A never-ending sentence
It has been over two months now since the people of Indian-Occupied Kashmir were incarcerated in their own native land by Narendra Modi’s government. More than two months since they last made contact with friends and family not in their immediate vicinity.
And yet, their plight shows no signs of subsiding any time soon. With world leaders turning a blind eye despite immense negative coverage in global media, Modi and his government seem more emboldened than ever in their repression of Kashmiris.
Shamelessly, they continue to peddle the patronising narrative that the lockdown in Occupied Kashmir is for the ‘Kashmiris’ own good’. Before the world and its own people, the Modi regime keeps on insisting that the repeal of articles 370 and 35-A – the last vestiges of protection the people of Occupied Kashmir had – were essential to ‘fully integrate’ the region into India.
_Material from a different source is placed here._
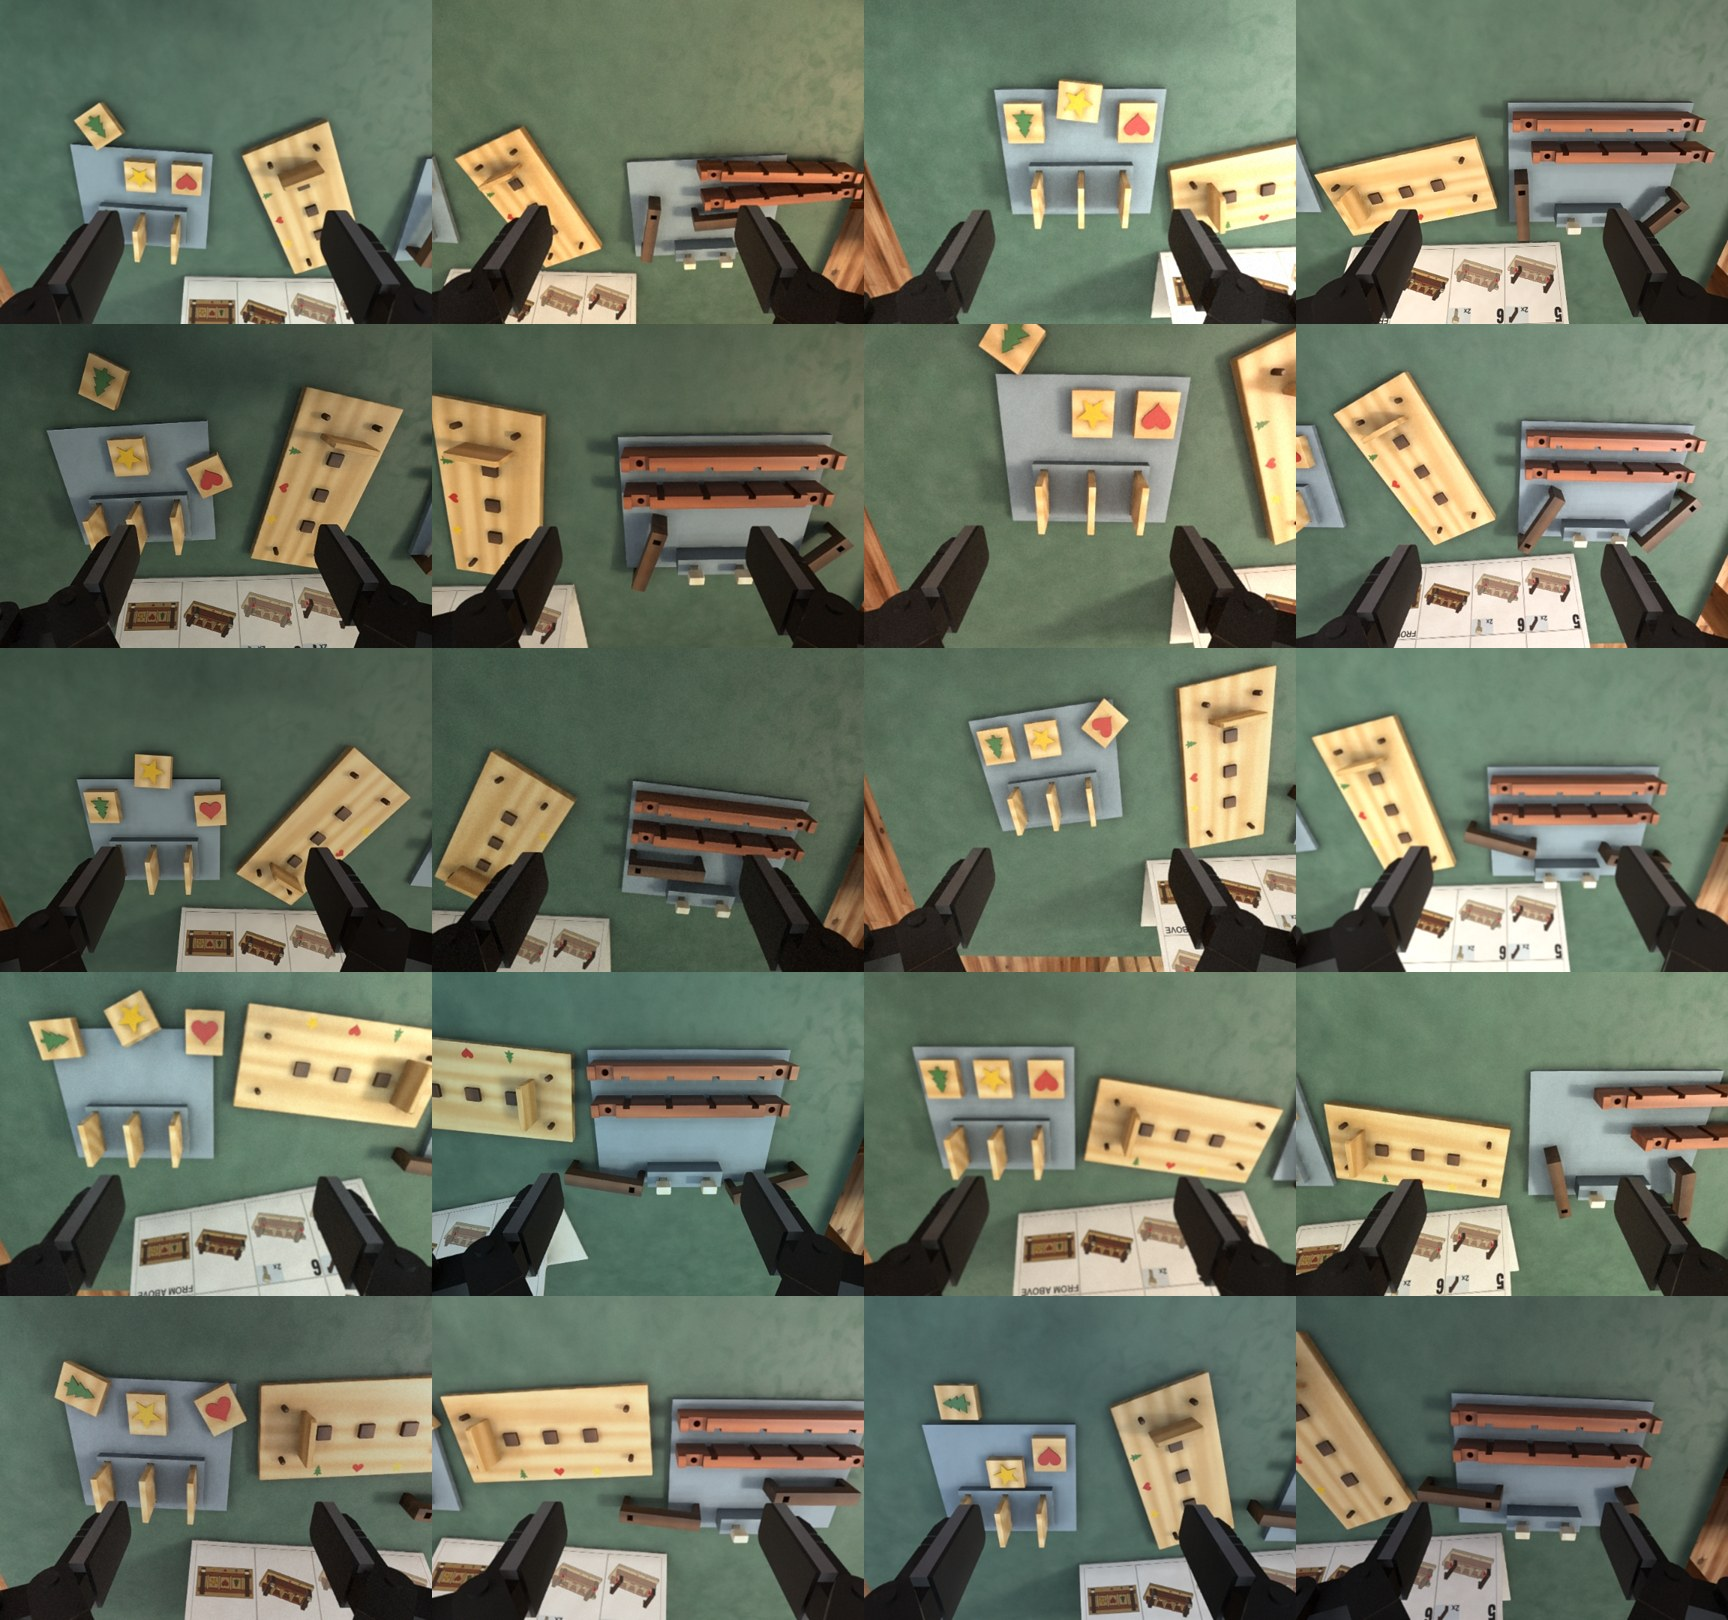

So brazen is Modi in the face of muted reaction to his increasingly totalitarian bent that he has dared his own opposition to try and restore the two articles. At his first rally to drum up support for his Hindu nationalist Bharatiya Janata Party ahead of the October 21 Maharashtra assembly elections, he challenged other parties in India to put that very thing in their manifestos. In the same speech, Modi insisted that Occupied Kashmir is not just a ‘piece of land’ for him and his government. Likening the Himalayan territory to a ‘crown’, the Indian prime minister announced it would take at least four months for ‘things to return to normal’ in Occupied Kashmir. One wonders whether Modi realises the irony in his comments. How Kashmiris view what is ‘normal’ is vastly different from what he and his BJP ilk see. For the last 30 years, all that has been normal for Kashmiris is a state of near total repression. As for Modi’s insistence that Occupied Kashmir is more than a piece of real estate to him and his government, all evidence points to the contrary.
Iran vs Saudi Arabia
An Iranian oil tanker was attacked by two suspected rockets off the coast of Saudi Arabia last week. The incident, not so new to the global audience, is the latest in a series of similar attacks involving oil vessels in the Red Sea and Gulf region. While Saudi Arabia claims it had nothing to do with the attack, there is a significant chance that Iran might end up blaming the oil-rich gulf kingdom for disrupting its supply activity in the Red Sea corridor. After all, depending on which side is affected, the suspect is always predictable in this perennial conflict between the two rivals. And going by the rule of the game, Riyadh blamed Tehran for carrying out similar attacks on oil vessels in the Gulf of Oman. In addition to that, Saudi Arabia, which is locked in several proxy wars with arch-rival Iran, has also blamed Tehran for attacks on key oil installations, disrupting global supplies.
Tehran denied the charge, but by briefly turning off the oil taps, Riyadh made a very convincing case against its opponent’s support for the Houthi rebels it is fighting in Yemen. So far, attacks attributed to Iran haven’t resulted in a military confrontation. But the long proxy war between the two adversaries has always been one miscalculation away from a major conflict, and such incidents have the potential of triggering one. In a region rattled by tit-for-tat attacks on tankers and oil installations, both sides need to calculate the global and regional impact of every action they plan to take to subdue the other side.
The region and the world can not afford another war, which most definitely will have far-reaching consequences. So countries in the Gulf must collectively work for lasting peace between Saudi Arabia and Iran because that is the only solution to prevent the two sides from clashing openly at a time when the region already has a myriad of existential problems to address.